Other issues, such as confusion about how to respond to questions correctly, were addressed in a similar manner. The sprint settings screen, displayed directly prior to a sprint beginning, was one such screen that took a lot of time for users to navigate, potentially contributing to confusion by presenting settings that were irrelevant to the task. Instructions were accessible by a small “i” icon that was not clicked on by any tested user. This screen received a massive simplification, and a tutorial with sample questions and answers was included for clarity, but only displayed once users advanced the screen:

Per Hick's Law, reducing the number of decisions a user has to make can increase system efficiency. The only crucial setting on this screen was choosing a level. It was therefore preserved, along with the ability to choose a question type, which is only available to users who have already completed a sprint at that level. This was done to ensure that users first learn how the system works before experimenting with advanced functionality.

Tutorial

This tutorial was a new feature that was created to alleviate the issue of users being unable to answer questions appropriately.

A question is displayed, accompanied by an audio recording of the question. The same is then done for the correct answer. Colors are used to denote grammar, with text instructing users when to answer. Once the tutorial is complete and a user attempts a real sprint, the text is removed. Through this process, the grammar is taught inductively, rather than deductively.

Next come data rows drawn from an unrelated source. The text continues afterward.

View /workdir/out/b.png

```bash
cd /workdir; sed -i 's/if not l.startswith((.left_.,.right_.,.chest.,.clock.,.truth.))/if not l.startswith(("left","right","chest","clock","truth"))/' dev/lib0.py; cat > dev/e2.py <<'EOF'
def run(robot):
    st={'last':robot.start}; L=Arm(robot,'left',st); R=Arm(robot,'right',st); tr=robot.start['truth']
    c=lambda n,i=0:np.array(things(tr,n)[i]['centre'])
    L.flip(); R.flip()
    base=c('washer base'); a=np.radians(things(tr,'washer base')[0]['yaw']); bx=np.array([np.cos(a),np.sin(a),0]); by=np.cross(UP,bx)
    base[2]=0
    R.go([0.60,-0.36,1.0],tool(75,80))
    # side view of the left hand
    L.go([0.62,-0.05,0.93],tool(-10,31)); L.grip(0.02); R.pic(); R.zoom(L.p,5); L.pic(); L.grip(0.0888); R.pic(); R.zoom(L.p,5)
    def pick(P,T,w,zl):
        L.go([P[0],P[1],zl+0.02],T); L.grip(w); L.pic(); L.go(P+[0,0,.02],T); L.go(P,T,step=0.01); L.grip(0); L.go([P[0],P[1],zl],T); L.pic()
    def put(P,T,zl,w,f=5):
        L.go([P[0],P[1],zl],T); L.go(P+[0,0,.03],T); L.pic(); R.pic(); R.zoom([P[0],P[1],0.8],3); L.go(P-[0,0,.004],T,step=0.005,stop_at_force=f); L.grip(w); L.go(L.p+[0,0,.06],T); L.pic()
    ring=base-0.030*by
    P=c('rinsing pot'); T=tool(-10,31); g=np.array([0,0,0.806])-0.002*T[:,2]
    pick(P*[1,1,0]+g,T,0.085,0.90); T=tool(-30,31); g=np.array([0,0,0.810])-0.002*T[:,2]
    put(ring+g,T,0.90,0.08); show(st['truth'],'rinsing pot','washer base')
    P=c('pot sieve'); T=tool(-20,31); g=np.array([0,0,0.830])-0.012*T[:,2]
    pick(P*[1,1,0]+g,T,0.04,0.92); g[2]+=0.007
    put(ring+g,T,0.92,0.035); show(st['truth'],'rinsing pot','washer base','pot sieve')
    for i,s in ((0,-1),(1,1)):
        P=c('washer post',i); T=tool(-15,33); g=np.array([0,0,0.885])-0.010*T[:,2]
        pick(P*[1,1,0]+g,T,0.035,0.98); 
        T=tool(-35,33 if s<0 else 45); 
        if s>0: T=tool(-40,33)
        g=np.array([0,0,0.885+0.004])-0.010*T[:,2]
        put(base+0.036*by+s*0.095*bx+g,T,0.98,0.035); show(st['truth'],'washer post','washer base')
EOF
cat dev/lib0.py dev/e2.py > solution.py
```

This is a method commonly used in contemporary language education which encourages students to discover patterns in language for themselves. In contrast, the more traditional deductive reasoning provides rules for students to follow.

Future

System Flexibility

Norman's 7th usability heuristic recommends designing systems around novice user needs, with available expert functionality built-in. We saw how this can improve an interface’s aesthetic, while drawing attention to key user functions only.

Fostering UX Maturity

As this project was the first at our company to incorporate UX principles, my proposal for research and testing was initially met with skepticism. To get our directors behind the concept, I cited business strategy and KPIs. The proposal was eventually accepted on the basis that the cost and time required for testing and research were almost negligible compared to that of development, and that the current system was built without verification of its functionality.

Looking Ahead

The above prototypes underwent usability testing in 2021. Our goal was to look for significant improvements in the three usability metrics, then begin development during the summer of 2021 with an expected rebrand launch that fall.

Though I personally was not able to see this phase through, the lessons learned from this case study were quickly applied to other projects in our company, and their principles are now an integral part of the division’s development process.